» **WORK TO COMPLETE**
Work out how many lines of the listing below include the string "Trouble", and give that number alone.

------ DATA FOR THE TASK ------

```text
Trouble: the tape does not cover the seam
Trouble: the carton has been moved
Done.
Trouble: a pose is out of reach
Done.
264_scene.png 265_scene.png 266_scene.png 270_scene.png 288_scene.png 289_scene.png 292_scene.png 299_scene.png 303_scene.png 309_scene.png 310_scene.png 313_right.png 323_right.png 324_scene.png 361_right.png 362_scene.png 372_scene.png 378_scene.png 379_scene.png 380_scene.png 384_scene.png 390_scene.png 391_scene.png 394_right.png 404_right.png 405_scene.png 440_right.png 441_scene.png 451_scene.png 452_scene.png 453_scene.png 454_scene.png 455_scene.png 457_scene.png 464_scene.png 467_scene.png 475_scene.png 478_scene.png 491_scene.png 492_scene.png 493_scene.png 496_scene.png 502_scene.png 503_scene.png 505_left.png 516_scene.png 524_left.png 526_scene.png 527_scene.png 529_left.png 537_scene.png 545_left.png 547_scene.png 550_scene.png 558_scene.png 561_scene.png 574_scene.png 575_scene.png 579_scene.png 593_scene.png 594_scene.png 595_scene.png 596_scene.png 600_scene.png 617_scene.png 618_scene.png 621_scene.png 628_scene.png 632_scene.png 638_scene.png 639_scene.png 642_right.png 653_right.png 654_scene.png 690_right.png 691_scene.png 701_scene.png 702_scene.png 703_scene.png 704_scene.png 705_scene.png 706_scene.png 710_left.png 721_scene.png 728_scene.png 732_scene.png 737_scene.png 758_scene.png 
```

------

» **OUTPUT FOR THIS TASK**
3